Three Weeks In
Thirteen American service members are dead. Oil is trading at $110 a barrel. Gas has jumped 30 cents a gallon in less than a month. The Strait of Hormuz — through which roughly 20 percent of the world's oil supply moves — is effectively closed. Iran's Health Ministry puts the civilian death toll above one thousand. And last Monday, the President of the United States declared the war "pretty well complete." We have seen this movie. We know how it ends. This is not a column about whether Iran posed a long-term threat. It posed a threat. Most serious people agree on that much. This is a column about how you go to war — who decides, what the law requires, what the truth actually is — and whether any of those things matter anymore. The answer the Trump administration has given us, through three weeks of bombs and boosterism, is: not really.
The Constitution Didn't Take a Day Off
Let's start with the basics. The Constitution gives Congress — not the president — the power to declare war. The War Powers Resolution, passed in 1973 after presidents spent decades fighting undeclared conflicts in Korea and Vietnam, requires the executive to notify Congress within 48 hours of committing forces and limits unauthorized military action to 60 days without congressional approval. Trump did not seek authorization. He did not consult Congress in any meaningful way. He struck Iran on February 28 and informed legislators afterward. Senate Democrats tried to reassert congressional authority through a War Powers Resolution. It failed 53-47, mostly along party lines. [1] That vote is being treated as proof that the war is legally settled. It isn't. A congressional failure to act is not the same as congressional authorization. Fifty-three senators declining to restrict the president is not the same as fifty-three senators voting to approve the war. The Constitution didn't get repealed by a procedural motion.

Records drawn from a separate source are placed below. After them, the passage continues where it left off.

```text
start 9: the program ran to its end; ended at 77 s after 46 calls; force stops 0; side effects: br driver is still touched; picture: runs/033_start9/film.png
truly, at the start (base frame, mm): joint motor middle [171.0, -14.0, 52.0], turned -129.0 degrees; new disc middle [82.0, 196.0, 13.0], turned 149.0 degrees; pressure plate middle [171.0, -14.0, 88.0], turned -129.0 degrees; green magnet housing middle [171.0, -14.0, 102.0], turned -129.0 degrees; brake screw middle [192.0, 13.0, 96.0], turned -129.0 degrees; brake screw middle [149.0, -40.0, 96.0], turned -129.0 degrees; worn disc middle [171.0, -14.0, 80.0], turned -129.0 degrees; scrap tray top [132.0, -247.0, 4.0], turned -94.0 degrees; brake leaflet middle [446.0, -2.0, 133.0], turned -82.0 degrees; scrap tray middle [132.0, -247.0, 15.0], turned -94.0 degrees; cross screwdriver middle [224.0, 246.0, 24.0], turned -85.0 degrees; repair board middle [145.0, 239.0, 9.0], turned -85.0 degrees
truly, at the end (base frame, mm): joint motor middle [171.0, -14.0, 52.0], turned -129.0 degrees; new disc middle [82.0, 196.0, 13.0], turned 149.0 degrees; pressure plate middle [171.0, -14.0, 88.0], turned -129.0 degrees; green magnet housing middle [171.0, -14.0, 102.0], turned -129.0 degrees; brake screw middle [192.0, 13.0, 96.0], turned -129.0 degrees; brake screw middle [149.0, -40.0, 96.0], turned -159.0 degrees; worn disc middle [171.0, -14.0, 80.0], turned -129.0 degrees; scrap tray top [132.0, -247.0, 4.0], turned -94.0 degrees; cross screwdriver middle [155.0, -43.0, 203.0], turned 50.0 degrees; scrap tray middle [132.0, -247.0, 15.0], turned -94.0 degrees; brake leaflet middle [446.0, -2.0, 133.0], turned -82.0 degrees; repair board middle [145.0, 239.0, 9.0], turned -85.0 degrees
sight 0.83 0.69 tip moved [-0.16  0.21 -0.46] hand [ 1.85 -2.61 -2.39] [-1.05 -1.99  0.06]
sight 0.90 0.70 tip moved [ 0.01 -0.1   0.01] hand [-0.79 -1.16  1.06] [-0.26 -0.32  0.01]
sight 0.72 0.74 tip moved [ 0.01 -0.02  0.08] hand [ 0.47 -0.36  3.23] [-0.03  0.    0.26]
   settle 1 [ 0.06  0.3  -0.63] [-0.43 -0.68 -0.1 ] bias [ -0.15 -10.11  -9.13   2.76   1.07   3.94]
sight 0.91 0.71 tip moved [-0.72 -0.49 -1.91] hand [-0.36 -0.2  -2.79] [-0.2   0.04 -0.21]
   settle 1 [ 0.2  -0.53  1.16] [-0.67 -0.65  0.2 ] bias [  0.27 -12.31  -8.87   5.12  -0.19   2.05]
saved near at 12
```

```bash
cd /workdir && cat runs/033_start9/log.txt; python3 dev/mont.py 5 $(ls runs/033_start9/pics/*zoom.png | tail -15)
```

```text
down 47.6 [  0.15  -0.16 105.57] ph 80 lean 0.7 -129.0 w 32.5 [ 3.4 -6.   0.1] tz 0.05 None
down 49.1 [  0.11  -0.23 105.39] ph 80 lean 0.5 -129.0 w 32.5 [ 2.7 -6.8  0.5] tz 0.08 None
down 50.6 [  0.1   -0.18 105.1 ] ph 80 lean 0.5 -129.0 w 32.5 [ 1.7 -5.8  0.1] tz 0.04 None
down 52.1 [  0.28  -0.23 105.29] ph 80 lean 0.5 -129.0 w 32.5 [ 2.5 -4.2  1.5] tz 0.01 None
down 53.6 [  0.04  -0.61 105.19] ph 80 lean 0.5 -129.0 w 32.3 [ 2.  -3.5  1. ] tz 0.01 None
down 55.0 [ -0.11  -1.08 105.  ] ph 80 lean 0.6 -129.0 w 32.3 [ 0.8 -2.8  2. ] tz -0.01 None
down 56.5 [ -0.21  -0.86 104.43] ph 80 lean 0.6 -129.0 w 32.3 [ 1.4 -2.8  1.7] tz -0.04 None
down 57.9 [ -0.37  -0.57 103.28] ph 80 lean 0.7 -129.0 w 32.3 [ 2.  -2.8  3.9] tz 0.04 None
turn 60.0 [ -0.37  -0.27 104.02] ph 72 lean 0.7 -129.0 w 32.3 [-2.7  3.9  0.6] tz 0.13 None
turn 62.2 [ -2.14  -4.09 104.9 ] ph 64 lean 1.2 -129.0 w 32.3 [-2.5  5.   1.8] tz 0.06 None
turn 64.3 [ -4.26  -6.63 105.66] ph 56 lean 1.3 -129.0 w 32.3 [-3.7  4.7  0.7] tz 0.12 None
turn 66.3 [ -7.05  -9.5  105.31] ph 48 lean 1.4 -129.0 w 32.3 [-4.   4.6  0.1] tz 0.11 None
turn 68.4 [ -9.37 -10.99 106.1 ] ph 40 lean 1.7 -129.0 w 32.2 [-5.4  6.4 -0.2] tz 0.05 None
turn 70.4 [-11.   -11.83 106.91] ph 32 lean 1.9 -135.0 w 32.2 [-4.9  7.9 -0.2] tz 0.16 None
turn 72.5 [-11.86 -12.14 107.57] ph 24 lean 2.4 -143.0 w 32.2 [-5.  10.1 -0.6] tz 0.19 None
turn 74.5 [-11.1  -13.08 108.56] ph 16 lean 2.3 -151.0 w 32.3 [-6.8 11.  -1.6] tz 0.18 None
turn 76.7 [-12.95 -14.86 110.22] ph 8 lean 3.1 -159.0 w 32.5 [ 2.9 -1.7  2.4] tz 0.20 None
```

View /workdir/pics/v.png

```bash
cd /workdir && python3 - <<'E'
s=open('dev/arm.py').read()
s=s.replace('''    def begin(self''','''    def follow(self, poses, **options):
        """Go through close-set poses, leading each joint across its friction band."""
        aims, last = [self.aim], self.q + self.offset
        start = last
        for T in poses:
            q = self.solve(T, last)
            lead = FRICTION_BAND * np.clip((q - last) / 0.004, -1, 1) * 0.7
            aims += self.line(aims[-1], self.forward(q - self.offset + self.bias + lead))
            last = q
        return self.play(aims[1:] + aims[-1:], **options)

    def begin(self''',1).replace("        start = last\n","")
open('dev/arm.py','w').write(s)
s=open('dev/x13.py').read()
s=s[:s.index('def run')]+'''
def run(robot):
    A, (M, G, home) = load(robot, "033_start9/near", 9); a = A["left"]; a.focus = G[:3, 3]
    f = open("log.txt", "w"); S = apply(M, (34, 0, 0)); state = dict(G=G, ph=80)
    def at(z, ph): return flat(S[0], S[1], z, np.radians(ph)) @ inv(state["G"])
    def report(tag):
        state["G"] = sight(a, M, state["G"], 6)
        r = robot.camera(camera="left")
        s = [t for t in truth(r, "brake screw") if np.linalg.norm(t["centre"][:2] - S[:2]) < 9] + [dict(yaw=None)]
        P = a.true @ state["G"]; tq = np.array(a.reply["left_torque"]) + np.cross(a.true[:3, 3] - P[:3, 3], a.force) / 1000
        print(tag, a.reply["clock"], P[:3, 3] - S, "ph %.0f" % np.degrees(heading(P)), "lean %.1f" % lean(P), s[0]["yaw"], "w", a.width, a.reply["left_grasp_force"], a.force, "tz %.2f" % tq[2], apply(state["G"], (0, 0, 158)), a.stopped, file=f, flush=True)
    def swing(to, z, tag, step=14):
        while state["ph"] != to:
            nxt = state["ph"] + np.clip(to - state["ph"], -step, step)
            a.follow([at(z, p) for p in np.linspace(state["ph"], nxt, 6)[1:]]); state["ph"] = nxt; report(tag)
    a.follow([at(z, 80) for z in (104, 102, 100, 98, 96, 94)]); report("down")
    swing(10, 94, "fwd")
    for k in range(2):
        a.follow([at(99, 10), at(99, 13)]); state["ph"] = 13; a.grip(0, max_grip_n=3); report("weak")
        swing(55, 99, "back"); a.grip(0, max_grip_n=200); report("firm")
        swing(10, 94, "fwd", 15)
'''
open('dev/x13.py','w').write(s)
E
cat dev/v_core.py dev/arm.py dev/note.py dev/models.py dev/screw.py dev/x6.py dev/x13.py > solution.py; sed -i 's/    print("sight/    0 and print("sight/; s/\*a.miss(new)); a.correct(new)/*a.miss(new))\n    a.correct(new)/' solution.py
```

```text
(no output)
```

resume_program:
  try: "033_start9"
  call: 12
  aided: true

Senator Chris Van Hollen took the Senate floor this week and called this "an illegal regime-change war of choice." [3] That's not hyperbole. It's a legal argument: no imminent threat was established, no authorization was sought, and the administration's own intelligence director, when pressed, essentially said that the definition of "imminent" is whatever the president says it is. That last part deserves to be repeated out loud. DNI Tulsi Gabbard, when asked by Senator Jon Ossoff whether the intelligence community had confirmed an imminent threat before the strikes, responded that "only the president can determine imminent threat." [1] Read that again. In the administration's view, the threshold that justifies going to war is not an intelligence assessment. It's presidential belief. Unfalsifiable, unreviewable, unchallengeable. If you're not troubled by that, you haven't thought it through.